If you always try to buy below the market, you’ll always get a “fill” on stocks with hidden flaws. They’ll always come down into your buying range … and they’ll keep on falling.

But you’ll never get to buy the other kind of stock — the kind that keeps going up. They’ll always seem too expensive, and they’ll go on to get even more expensive. But you need a few of these ever-more expensive stocks to offset the losses from those that get cheaper and cheaper.

The current market’s key positive and negative factors

No one can say for sure what the market will do next. Some people say it is “due” or even
“overdue” for a setback after its sustained rebound since 2009. But stock prices don’t operate on any sort of regular schedule.

My best guess is that the market will keep rising for some time. But temporary market downturns are sure to come along unpredictably.

Here are the market’s key positive factors:

First, stocks are still attractive in relation to measures such as dividends, earnings and earnings
potential.

Second, interest rates are low. A small or creeping rise in rates might inspire some investors to buy stocks. They may take it as a sign that the economy is gaining momentum. They may think rates are going up because businesses are competing against each other to borrow funds for expansion.

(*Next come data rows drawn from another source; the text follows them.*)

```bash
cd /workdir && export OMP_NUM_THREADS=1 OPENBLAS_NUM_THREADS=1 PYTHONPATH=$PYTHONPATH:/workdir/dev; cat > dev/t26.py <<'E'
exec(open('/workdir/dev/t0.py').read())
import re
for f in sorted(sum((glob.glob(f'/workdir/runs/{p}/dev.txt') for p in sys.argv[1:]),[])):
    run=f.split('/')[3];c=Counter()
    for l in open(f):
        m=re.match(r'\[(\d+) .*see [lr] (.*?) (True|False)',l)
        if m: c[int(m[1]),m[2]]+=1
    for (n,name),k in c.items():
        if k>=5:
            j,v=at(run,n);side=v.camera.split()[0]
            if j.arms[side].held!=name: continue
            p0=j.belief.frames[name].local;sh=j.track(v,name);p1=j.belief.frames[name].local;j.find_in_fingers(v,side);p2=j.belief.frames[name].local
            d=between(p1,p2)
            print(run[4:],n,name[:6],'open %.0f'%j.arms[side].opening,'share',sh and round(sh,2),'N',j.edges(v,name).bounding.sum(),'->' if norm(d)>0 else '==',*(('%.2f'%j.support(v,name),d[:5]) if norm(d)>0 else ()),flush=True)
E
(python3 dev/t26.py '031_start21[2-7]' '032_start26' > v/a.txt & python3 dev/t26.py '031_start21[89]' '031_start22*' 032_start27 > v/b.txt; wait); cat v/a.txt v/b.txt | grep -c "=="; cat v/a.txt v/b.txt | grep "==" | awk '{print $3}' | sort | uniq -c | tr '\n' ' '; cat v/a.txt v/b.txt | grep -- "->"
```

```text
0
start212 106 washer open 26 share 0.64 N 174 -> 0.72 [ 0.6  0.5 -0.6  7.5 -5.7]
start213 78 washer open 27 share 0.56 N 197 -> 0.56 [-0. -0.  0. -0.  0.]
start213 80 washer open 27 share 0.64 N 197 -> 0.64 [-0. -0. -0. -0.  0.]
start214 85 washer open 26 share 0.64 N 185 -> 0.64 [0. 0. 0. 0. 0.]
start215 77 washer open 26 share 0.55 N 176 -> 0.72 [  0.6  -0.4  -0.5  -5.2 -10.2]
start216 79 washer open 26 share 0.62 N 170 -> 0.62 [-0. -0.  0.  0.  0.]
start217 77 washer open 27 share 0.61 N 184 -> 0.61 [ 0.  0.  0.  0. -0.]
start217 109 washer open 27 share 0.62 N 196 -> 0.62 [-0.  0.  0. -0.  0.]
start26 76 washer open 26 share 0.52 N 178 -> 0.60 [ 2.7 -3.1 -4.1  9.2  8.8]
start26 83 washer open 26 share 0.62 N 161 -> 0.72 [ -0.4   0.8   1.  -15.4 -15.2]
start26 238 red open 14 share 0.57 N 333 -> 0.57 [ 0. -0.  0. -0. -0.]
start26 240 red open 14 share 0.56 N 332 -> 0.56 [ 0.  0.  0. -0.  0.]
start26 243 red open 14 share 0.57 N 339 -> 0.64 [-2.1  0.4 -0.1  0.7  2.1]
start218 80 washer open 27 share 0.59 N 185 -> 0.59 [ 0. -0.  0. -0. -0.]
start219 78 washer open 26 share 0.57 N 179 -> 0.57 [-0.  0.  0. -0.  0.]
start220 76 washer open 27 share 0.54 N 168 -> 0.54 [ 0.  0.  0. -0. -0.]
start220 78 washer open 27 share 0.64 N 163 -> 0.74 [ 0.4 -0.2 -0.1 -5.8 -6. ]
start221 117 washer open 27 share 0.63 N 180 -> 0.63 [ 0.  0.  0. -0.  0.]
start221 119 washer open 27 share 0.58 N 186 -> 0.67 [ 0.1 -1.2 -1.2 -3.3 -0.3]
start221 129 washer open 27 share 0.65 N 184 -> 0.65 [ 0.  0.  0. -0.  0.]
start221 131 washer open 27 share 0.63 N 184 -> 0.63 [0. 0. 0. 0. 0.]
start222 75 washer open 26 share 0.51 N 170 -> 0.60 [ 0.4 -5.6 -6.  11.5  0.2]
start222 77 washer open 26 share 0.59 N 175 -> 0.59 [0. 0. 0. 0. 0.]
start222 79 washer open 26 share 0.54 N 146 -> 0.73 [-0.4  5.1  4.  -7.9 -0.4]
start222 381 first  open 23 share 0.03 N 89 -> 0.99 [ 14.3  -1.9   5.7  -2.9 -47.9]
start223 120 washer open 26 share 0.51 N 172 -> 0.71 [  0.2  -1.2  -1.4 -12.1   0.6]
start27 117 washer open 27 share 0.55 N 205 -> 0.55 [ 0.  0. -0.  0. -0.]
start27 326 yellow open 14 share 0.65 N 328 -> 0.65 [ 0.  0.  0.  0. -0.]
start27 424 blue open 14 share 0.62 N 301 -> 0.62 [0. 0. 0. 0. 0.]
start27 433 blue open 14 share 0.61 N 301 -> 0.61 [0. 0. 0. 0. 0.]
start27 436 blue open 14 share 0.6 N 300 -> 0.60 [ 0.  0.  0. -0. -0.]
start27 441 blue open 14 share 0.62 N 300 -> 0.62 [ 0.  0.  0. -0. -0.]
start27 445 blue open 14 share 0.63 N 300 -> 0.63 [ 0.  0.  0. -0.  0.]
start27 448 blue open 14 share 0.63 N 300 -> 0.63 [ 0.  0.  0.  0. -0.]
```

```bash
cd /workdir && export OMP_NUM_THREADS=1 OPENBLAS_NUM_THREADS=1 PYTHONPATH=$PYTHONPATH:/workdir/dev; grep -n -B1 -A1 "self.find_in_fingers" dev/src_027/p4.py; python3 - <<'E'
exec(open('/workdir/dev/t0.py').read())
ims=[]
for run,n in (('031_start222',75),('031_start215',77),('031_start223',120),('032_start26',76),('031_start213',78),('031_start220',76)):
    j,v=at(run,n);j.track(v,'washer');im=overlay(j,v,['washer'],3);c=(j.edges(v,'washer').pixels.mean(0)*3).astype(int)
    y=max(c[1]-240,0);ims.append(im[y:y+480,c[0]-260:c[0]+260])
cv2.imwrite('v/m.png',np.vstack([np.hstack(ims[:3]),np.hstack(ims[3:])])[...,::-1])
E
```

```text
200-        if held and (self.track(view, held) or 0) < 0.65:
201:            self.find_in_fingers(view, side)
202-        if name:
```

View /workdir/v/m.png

….and the market’s key negatives:

First, there is always a risk that we are headed into an economic slump. I see little if any reason
for this to happen. But we have to accept the possibility.

Second, the debt problems in Greece, Italy, Spain and other European countries have lead to the devaluation of the euro. With any luck, however, this turmoil will put a scare into key western European countries that leads them to clean up their own spending and balance sheets before they are forced to do so. To do that, they’ll have to cut back or dismantle programs and structures that have made much of Europe a bad place to invest.

If you take reactions of EU leaders at face value, it’s easy to assume that the UK Brexit issue will drag down growth for years.

France and Germany seem to hope that Brexit will help them supplant the UK as the EU’s main financial power. However, the City of London (the three square-kilometer area in the centre of the city of London) reached its position of worldwide trading and financial prominence over a period of centuries. It will take more than bureaucratic edicts to force EU financial interests to move their business to Frankfurt or Paris.

More to the point, a free trade zone is possible without a political union. For years, Canada has been trying to forge a freer trade agreement with the EU, comparable to NAFTA (our trade agreement with the U.S. and Mexico). Key EU members have just assured Ottawa that CETA (the Canada/EU free-trade treaty) will be ratified, regardless of Brexit.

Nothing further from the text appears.